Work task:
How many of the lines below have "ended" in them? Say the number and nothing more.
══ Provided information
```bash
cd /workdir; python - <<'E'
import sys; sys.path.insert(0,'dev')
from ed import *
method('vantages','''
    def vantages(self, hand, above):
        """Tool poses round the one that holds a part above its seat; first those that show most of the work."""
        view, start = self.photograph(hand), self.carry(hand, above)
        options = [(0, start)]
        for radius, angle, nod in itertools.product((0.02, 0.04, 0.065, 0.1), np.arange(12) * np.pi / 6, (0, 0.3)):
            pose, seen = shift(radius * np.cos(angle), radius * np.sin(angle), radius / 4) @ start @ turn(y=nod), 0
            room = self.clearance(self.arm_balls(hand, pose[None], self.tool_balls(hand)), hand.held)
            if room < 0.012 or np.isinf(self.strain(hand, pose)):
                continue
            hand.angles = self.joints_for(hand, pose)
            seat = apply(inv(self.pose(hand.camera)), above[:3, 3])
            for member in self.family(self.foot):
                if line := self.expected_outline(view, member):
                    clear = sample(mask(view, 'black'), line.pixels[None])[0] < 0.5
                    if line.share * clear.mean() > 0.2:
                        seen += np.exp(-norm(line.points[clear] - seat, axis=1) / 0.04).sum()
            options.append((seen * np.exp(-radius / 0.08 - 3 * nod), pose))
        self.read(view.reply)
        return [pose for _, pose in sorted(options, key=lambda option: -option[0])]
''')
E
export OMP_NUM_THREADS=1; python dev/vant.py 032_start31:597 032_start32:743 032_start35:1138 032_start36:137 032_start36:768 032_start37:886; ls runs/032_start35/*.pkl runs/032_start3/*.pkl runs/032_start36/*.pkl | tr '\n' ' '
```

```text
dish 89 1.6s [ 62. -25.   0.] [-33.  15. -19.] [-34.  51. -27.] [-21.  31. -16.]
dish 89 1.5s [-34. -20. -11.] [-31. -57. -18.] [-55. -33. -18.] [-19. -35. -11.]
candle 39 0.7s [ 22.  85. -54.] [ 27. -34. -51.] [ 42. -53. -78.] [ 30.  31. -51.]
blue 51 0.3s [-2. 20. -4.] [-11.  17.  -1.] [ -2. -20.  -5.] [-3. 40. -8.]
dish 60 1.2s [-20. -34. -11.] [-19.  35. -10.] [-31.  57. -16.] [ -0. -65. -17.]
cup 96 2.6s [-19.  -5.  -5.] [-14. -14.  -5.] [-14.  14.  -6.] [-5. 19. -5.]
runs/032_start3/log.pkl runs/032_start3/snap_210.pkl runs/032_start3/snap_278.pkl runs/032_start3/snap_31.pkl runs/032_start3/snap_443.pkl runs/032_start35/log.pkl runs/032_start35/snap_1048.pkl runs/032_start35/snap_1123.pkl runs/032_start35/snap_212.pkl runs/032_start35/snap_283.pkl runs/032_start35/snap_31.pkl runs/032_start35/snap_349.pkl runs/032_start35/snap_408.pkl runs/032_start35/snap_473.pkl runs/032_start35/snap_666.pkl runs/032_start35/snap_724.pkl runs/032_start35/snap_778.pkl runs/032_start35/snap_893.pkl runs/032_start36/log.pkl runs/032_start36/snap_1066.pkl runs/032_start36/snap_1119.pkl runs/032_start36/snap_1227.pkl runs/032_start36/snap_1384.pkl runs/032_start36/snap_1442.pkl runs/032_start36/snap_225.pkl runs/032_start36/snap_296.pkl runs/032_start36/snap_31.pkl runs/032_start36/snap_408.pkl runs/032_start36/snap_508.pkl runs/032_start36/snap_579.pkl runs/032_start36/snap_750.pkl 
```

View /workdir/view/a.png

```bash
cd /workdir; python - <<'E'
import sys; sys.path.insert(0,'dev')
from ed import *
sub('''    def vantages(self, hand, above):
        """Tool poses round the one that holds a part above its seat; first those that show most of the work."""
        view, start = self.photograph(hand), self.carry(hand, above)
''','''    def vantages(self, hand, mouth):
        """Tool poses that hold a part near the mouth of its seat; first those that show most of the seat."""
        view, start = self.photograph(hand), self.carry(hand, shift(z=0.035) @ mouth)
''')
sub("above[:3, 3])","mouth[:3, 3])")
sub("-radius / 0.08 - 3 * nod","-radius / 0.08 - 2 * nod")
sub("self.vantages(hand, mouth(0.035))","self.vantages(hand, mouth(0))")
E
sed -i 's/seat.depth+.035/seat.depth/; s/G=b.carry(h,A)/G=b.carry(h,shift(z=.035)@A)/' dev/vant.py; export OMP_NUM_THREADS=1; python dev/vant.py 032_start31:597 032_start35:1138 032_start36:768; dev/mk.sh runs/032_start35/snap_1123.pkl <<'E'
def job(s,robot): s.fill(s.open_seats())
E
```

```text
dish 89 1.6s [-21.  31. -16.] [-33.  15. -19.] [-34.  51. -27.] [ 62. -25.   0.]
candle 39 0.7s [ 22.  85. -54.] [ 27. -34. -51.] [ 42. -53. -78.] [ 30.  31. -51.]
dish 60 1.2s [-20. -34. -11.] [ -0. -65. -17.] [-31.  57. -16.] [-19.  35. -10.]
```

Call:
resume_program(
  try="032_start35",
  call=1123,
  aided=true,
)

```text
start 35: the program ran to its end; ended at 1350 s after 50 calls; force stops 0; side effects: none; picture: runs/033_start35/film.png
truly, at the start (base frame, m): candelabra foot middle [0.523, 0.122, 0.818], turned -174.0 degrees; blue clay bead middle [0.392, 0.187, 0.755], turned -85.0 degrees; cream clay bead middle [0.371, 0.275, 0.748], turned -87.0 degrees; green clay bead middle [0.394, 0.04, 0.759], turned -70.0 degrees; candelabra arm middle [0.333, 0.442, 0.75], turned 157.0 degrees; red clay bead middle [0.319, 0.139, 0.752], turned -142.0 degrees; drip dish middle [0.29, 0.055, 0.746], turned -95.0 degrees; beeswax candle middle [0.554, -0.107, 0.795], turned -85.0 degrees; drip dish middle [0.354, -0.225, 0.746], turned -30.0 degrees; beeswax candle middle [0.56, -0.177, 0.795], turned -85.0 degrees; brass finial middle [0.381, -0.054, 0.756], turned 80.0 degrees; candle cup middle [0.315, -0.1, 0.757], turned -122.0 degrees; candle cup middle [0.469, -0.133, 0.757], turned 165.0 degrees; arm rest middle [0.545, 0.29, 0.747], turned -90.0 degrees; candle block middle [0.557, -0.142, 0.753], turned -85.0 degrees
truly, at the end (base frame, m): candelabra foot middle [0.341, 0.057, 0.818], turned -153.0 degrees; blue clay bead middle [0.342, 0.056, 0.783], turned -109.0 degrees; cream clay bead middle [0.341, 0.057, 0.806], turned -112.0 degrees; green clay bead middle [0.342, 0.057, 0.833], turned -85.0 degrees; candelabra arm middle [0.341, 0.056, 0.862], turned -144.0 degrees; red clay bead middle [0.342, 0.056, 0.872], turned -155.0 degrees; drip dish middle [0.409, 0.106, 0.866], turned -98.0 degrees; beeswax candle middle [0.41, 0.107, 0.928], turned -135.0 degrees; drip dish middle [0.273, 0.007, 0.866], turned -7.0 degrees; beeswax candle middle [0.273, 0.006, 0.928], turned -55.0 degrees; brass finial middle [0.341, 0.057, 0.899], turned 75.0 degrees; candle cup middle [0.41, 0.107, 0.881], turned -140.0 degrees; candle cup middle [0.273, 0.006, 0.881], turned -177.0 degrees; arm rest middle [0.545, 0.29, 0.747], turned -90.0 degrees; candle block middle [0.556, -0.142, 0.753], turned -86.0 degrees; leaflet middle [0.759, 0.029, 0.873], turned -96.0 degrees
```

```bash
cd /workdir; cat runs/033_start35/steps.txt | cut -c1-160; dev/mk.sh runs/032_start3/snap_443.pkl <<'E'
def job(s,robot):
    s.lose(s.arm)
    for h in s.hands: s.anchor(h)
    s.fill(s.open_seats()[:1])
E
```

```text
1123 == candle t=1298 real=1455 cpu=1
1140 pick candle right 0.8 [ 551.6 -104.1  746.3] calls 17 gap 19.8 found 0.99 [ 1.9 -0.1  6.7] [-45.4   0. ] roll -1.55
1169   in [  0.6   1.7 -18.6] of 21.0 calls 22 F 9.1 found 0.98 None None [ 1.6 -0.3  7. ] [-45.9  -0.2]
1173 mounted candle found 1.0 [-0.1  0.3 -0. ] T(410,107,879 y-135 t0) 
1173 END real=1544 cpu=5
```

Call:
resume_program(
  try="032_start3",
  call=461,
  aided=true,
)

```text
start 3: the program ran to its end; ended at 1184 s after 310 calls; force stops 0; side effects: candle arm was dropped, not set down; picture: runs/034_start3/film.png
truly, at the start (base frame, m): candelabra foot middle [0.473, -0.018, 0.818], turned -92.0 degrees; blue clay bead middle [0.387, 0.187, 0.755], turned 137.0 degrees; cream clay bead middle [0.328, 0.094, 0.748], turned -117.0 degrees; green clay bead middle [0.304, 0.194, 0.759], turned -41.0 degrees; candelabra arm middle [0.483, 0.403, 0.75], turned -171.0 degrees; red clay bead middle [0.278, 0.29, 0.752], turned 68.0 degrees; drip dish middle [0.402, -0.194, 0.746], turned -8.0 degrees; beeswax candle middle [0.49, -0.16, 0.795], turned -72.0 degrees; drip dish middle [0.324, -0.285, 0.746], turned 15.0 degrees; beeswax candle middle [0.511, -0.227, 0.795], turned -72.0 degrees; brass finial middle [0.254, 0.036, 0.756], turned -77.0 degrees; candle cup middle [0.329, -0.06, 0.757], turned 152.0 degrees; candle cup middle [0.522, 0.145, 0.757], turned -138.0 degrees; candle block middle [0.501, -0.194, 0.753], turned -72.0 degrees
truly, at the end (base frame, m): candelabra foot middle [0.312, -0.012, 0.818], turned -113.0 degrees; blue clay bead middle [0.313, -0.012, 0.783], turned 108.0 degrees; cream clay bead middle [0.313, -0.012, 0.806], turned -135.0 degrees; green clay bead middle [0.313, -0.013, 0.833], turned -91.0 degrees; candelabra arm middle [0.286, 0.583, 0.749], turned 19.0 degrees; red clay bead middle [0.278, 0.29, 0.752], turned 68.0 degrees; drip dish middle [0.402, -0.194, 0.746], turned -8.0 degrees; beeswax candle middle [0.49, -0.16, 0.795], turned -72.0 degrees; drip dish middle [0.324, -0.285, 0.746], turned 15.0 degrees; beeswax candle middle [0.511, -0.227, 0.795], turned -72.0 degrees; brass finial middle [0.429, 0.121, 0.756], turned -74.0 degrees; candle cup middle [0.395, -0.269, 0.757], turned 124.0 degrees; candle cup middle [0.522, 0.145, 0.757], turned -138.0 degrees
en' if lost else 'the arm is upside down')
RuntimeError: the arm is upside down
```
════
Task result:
2